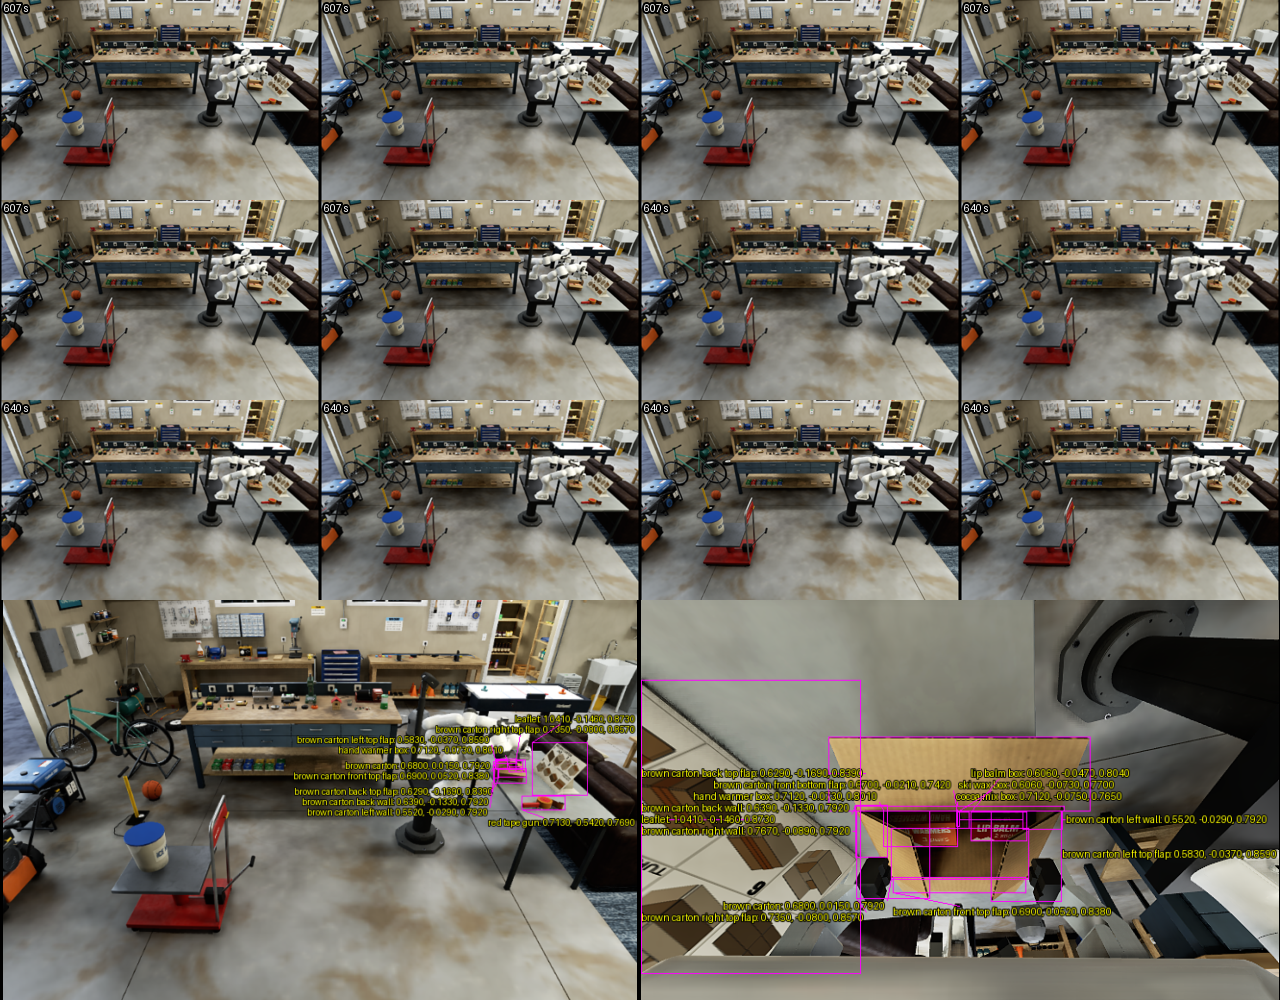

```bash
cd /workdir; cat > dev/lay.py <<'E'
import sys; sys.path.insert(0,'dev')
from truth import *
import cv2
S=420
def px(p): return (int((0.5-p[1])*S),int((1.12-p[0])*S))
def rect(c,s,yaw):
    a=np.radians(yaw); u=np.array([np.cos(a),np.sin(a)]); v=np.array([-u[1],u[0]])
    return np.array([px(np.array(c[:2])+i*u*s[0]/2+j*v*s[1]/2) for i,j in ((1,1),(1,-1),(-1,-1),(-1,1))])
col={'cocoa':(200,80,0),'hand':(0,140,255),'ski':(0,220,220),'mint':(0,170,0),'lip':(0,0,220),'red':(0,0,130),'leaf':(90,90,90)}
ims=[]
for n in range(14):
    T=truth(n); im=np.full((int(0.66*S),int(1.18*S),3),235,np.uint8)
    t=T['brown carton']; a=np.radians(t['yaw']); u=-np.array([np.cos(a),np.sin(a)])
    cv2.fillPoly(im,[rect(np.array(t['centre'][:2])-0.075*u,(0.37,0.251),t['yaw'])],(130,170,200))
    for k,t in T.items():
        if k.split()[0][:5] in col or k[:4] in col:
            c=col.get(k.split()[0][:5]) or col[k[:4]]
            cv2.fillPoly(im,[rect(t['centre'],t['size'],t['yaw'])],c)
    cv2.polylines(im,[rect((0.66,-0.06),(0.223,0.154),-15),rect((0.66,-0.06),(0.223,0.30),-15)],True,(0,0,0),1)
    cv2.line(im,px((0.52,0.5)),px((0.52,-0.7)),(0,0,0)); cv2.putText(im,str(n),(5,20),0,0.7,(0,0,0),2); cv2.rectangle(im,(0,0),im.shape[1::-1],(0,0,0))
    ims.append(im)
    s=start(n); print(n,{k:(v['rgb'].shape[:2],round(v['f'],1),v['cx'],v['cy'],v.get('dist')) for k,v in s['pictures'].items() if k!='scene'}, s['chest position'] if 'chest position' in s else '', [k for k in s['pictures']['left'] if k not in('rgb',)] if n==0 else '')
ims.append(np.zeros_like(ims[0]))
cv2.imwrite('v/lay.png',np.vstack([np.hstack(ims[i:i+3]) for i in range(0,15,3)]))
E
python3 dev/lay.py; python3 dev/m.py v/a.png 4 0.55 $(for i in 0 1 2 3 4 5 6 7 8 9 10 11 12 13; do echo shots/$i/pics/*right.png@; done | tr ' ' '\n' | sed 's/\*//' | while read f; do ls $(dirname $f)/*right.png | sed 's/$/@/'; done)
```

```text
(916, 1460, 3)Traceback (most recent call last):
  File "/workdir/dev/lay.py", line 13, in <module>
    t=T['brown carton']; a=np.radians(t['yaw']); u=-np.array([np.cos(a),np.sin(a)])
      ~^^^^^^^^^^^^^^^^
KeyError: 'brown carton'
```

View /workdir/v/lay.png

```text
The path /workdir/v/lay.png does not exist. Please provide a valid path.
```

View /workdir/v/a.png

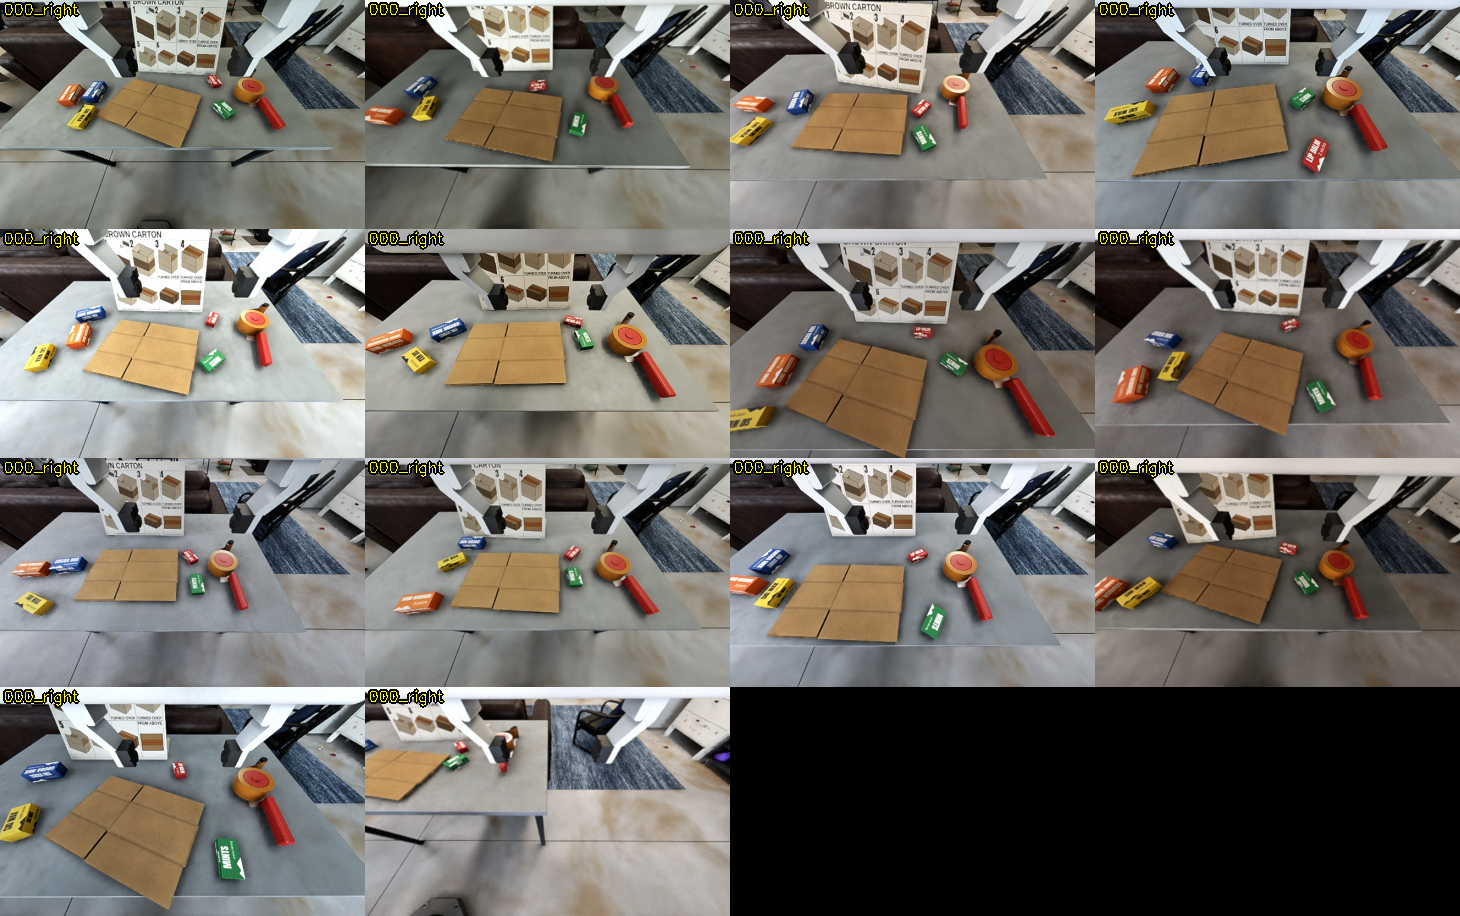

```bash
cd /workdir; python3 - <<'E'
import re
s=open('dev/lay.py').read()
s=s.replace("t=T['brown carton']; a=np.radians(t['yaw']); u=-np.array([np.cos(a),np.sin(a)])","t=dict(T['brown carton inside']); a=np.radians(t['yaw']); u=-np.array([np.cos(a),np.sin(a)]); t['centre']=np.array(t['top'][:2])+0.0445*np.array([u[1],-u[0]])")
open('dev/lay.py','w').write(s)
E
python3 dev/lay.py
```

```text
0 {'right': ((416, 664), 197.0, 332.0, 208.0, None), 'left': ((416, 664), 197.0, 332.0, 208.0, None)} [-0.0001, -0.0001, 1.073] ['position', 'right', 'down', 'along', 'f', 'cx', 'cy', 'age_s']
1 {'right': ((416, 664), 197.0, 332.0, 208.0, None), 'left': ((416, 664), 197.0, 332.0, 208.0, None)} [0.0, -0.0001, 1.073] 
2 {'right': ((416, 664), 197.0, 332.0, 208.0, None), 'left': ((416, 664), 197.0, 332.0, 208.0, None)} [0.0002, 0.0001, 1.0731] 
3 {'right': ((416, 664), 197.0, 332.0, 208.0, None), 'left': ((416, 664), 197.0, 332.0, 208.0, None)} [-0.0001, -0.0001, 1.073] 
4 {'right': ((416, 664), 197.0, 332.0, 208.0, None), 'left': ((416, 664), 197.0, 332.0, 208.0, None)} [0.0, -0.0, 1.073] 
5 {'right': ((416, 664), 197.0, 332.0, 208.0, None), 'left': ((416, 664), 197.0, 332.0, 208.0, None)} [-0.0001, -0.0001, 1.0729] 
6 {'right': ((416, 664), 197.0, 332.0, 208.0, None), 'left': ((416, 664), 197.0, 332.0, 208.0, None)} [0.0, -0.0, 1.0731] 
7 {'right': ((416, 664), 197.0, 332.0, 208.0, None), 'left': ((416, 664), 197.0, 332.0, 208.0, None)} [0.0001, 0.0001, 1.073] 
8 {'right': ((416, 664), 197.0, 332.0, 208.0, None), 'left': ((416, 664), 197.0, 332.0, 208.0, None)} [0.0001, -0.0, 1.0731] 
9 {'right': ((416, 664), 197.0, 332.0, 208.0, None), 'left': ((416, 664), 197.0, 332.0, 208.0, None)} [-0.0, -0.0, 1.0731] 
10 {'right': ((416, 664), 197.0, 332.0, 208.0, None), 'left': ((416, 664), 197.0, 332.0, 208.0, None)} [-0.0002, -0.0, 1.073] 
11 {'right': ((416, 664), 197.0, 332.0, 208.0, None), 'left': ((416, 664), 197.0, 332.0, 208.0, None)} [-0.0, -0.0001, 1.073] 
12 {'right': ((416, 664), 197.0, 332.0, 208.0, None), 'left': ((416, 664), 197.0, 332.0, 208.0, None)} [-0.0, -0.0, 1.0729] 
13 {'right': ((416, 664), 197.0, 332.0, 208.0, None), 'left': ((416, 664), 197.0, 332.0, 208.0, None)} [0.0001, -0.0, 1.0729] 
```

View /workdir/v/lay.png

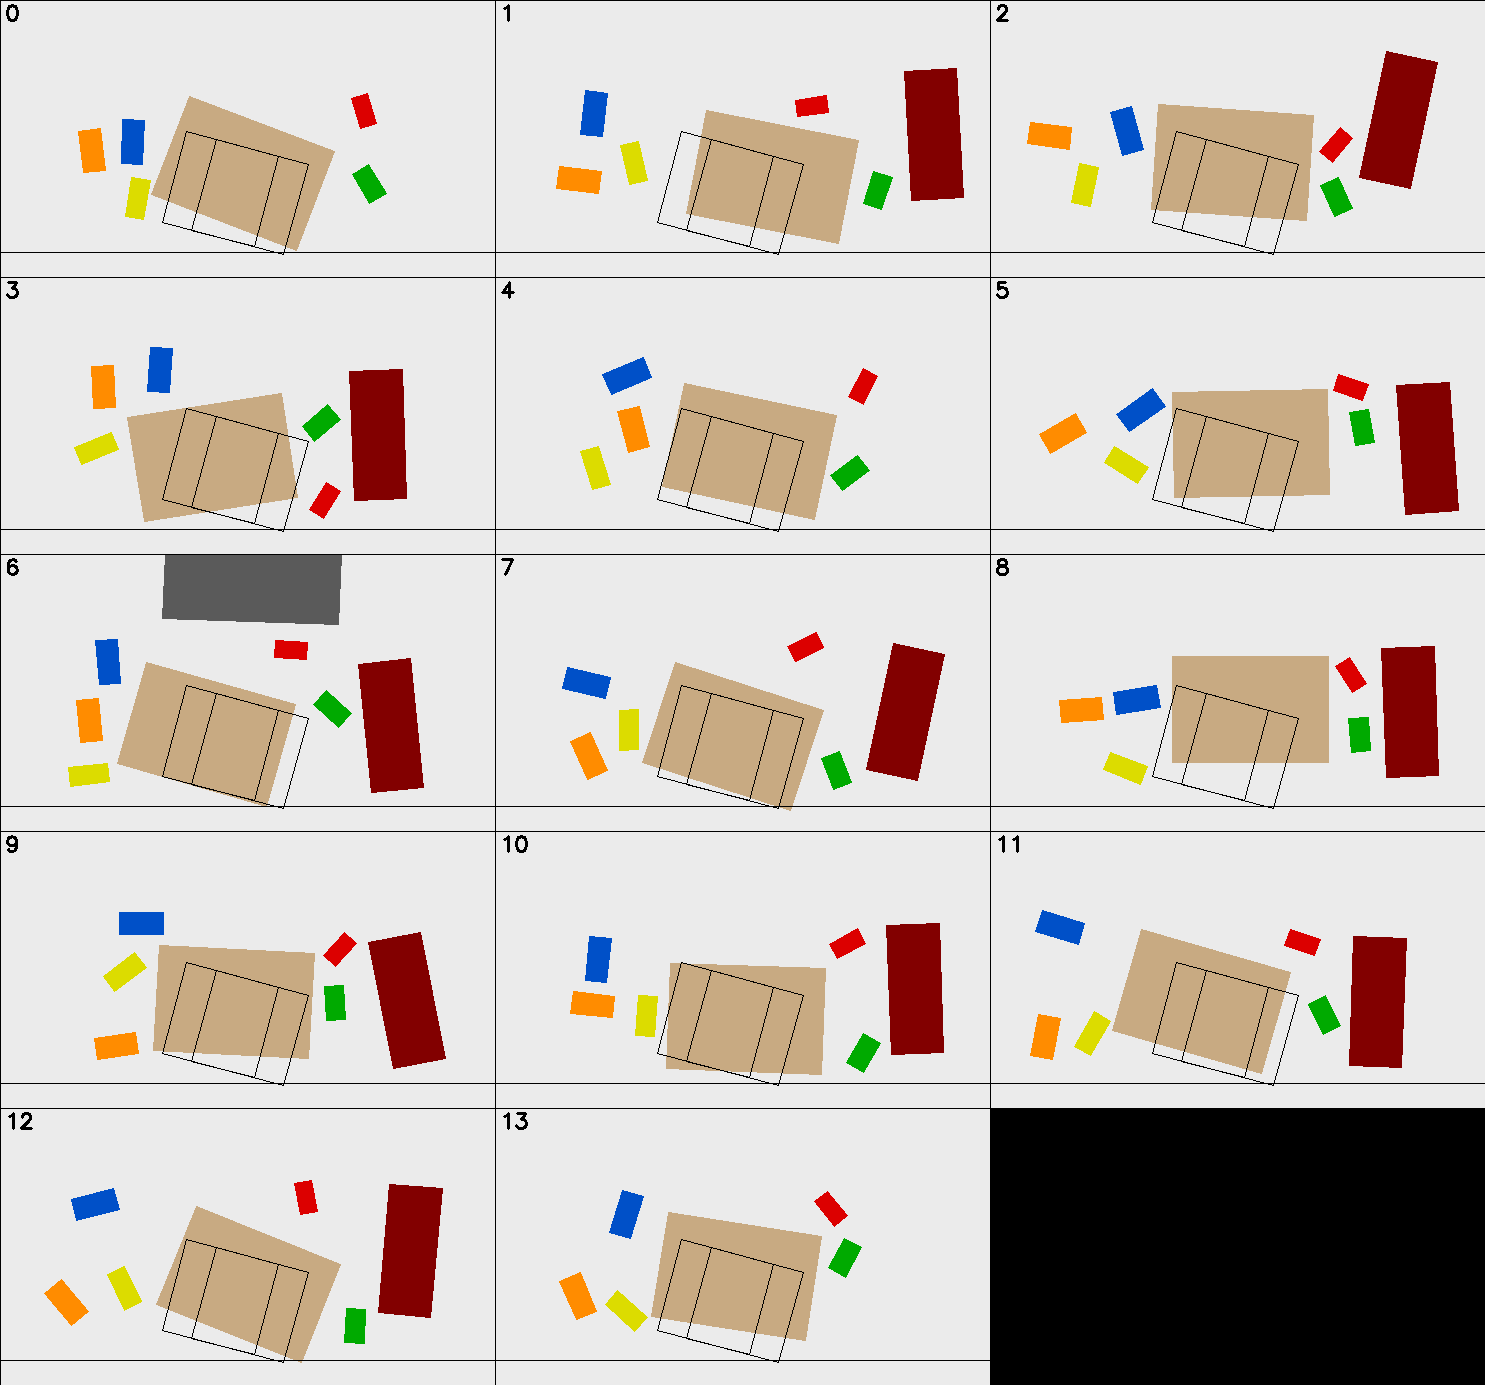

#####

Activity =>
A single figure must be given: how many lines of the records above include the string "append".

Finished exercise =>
2